If you want to do something like that, I would suggest spacing out the prices a little bit, with, say, 2 really inexpensive, 2 moderate, 2 premium and one or two "I can't imagine I could appreciate a wine that costs this much," whatever that means to you.  If you make them too close, I think it's hard to say what was just dependent on the retailer you bought from or minor discounts in the supply chain, vs. real market segmentation. Like, $10-15 cab (Liberty School, for one, a not bad option, and Clos du Bois), $20-40 cab, $60-75 cab, and a three digit bottle.  Just my sense of it.

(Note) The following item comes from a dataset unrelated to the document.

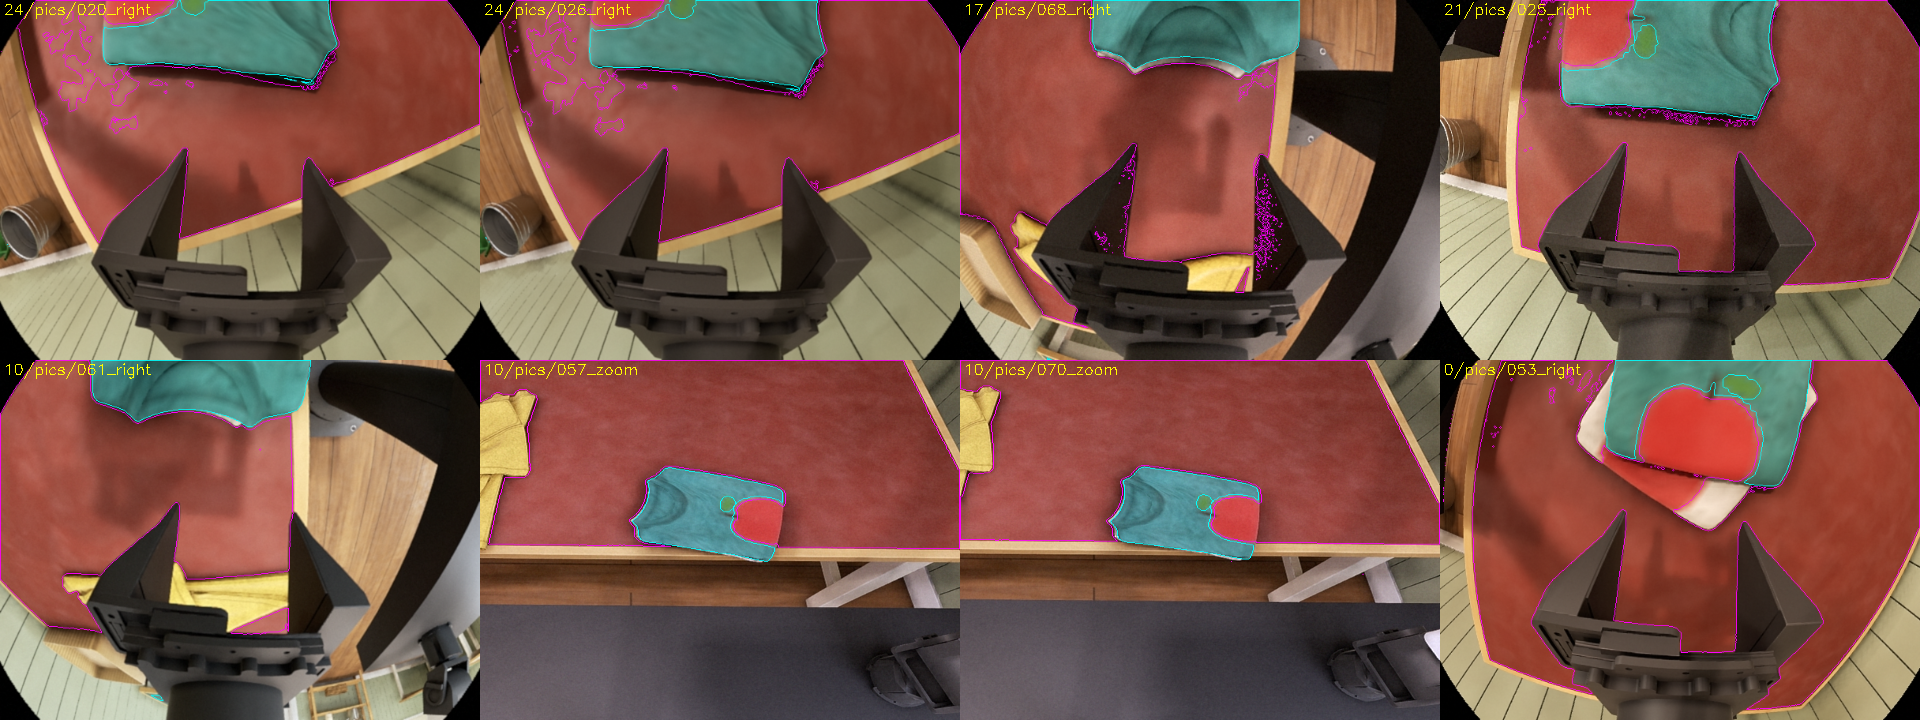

No one in their right minds thinks the pleasure of a wine is linear to price, right? There's a pleasure just in tasting something rare, even if it's just a tiny bit better.  But now we're into the "is there an objective measure of wine quality." 

BTW, GregT, my intro to RdD was buying stuff that a distributor had gambled on.  Less than half of your bodega's eventual price, and made me a fan for life.  Maybe people like the points systems because the other "objective" (read: numerical) measure of price isn't working for them. Makes them comfortable for a while.  "Hey, it's a 90 point wine, and I got it for only $9." If dmcker says it's a $19 wine, that sounds like a good measure--he'd pay $19 and I have a pretty good idea of what he likes. Maybe all wine could be sold by auction--then it would sell for exactly what the person buying it thinks it's worth.